"Look on the face that is the most similar to Christ" (Dante's Paradise. 32,85)
Fr. Théodore Koehler, S.M. - A Loving Contemplative

 

The man with the beret, as faculty and students remembered him, has left us. And one last time, Father Théodore Koehler has taken us all by surprise. Unable to return to France, and skillfully avoiding his eventual transfer to St. Leonard, he opted for home in heaven, and escaped like a song in vertical direction. May his soul rest in peace, his mind find the answers to all the questions he assiduously pursued in this world, and may his heart, the heart he so carefully shielded from sodium, saturated fat, and strong emotions blossom without restraint unto eternal spring.

I.

Most of our memories are visual, and so we will probably remember Théodore Koehler’s proud bearing, the distant look grazing an imaginary horizon, and the demeanor of noble distance which, for him, came with the combined effort of French savoir vivre and a certain type of religious education.

Obscure to some of his interlocutors and lacking clarity, he could be in fact--especially where persons, their opinions and feelings were concerned--so beautifully oblique, indirect and convoluted that he drove to despair all those for whom the truth can be summed up in a bold statement or expressed in a simple equation. Deeply steeped in Pascal’s spirit of finesse, Koehler would never allow himself to cause an affront to anybody by saying out loud what a perceptive mind should be able to intuit in swift anticipation.

There was, however, in Théodore Koehler a quality of immense respect for all that is human and potentially human, and simultaneously a quality of gracious understanding and sympathy for what seemed to be all too human. And human he was himself, as will confirm those who had to brave the Armaggedon of his office and living quarters, or have met him clad in an old flyer’s cap and worn raincoat: "After all," would Koehler say, "we will find perfection only in heaven." He had a good sense of fine humor and the calm patience and perseverance that go with it. And may I remind ourselves that this calm patience and perseverance of his had also been described as "persevering tenacity," "gracious resilience," and less graciously, was called "Alsacian singlemindedness." But thanks to his scholarly tenacity, the Mariale by Servasanctus of Faënza († ca 1300) was rescued and returned from oblivion, for "in the face of reversals and delays, he had the uncanny ability to adjust course...and to continue undaunted."

II.

Father Koehler’s life spanned some of the more galvanizing periods in modern Church history and coincided with a cultural metamorphosis that inspired as much awe as it prodded encouragement and elation. Father Koehler had been an impassioned witness of these events, thrilled by new apertures into the unknown and heartily applauding the setting of new milestones in scientific progress and technological advancement. A critical and compassionate spectator of the theatrum mundi, he considered himself an active and acting part thereof as well.

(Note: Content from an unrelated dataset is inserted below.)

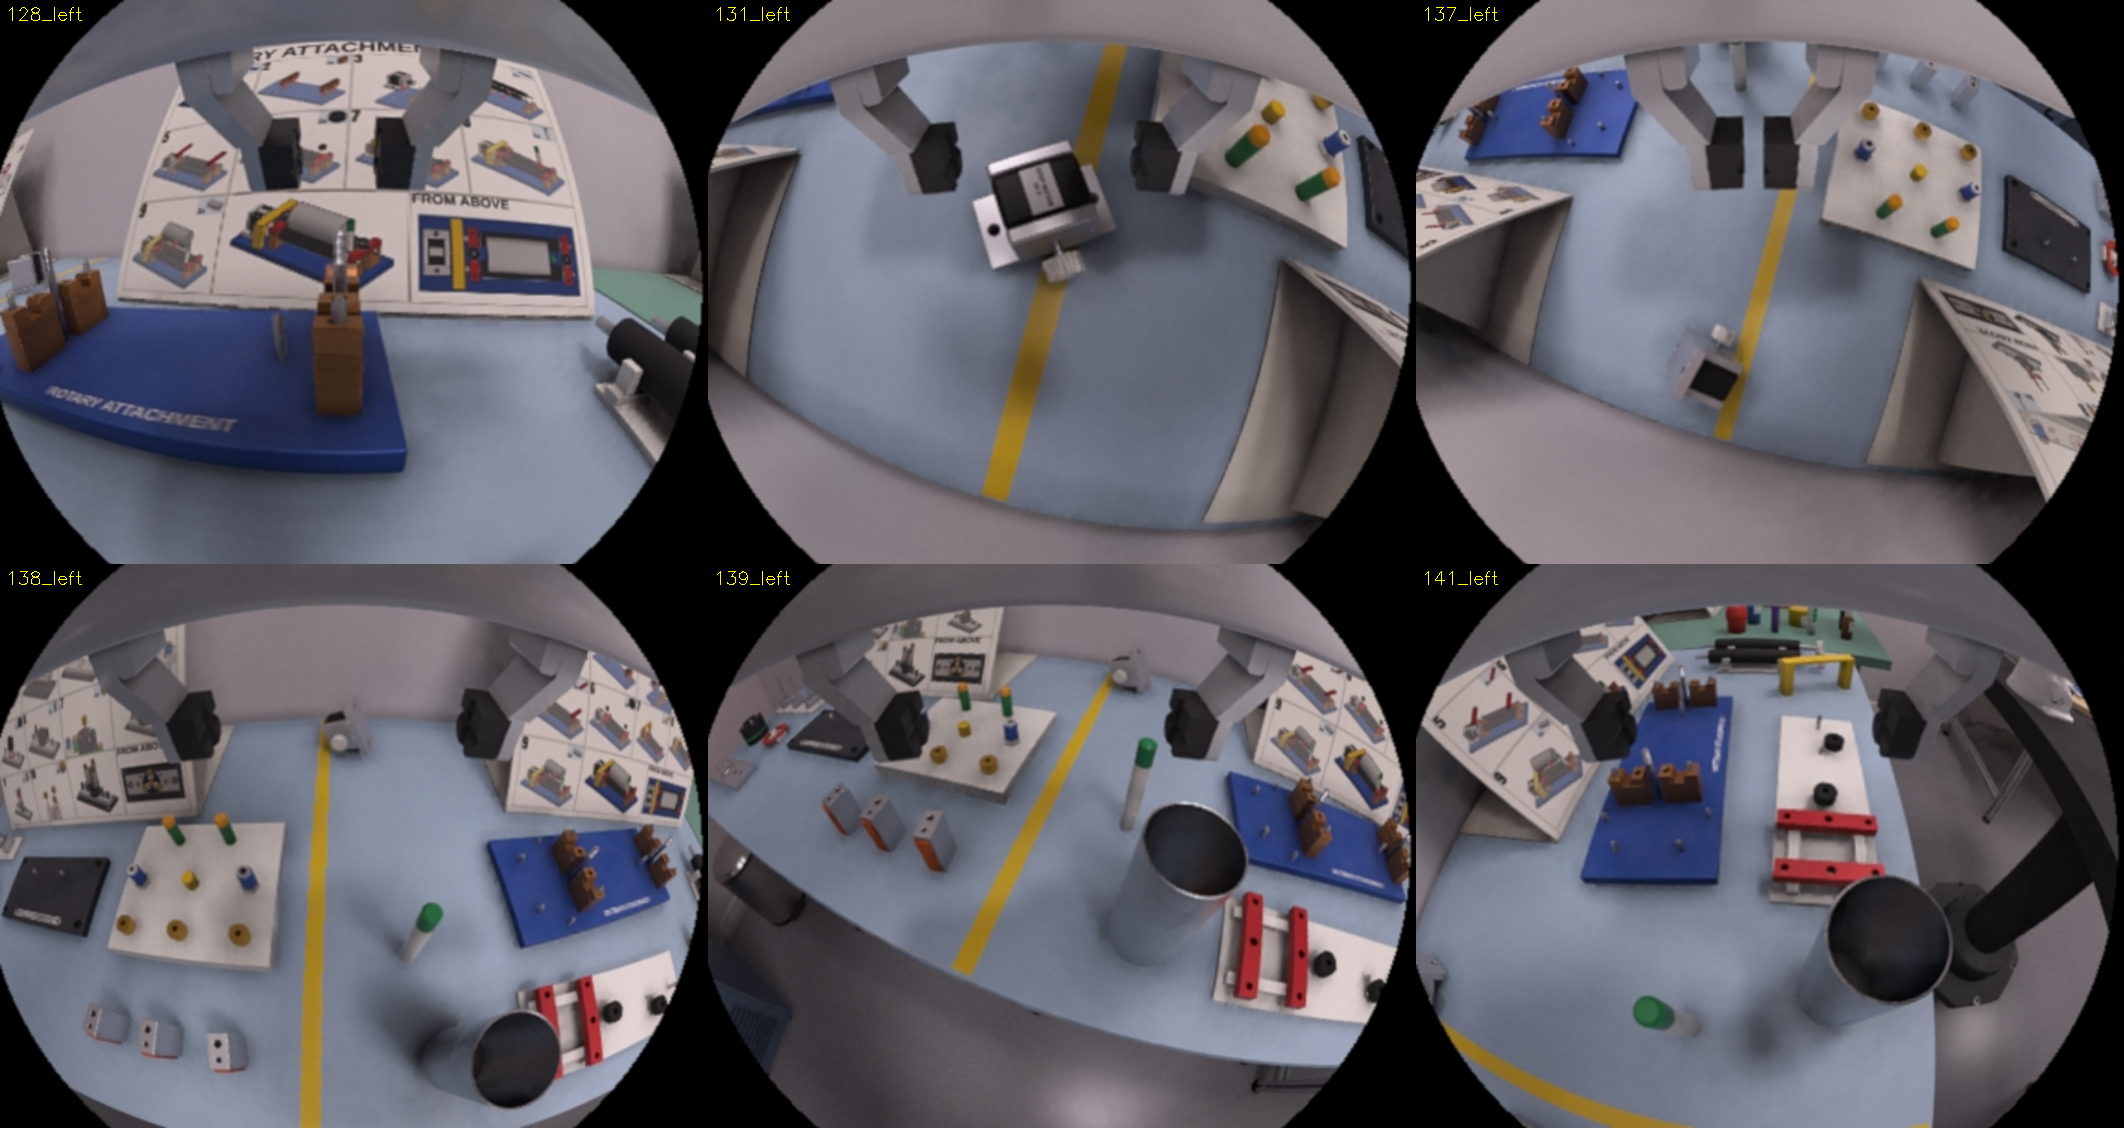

Much of his meditation on the world found its way into his private and community prayer.

He ardently debated political conjectures for a new world order, but even more ardently put them in perspective and context with history and its many lessons from the past. While having a special liking for the integrative and consolidating powers of the human intellect, Koehler also readily advocated its critical function and called it discernment. For him, discernment was as difficult as it was necessary.

This difficulty appears especially in the moral field. There, for individuals as well as entire societies, it is crucial to discern what is good and what is evil. The destiny of persons and human societies is constantly in crisis for lack of moral discernment.

A scholar he was, but he had a very practical mind as well when it came to the diligent use of the commodities of high technology. Part of his heart may have been with the great figures of the Middle Ages, yet there was nothing that would stop him from studying them with the most up-to-date tools of the twenty-first century.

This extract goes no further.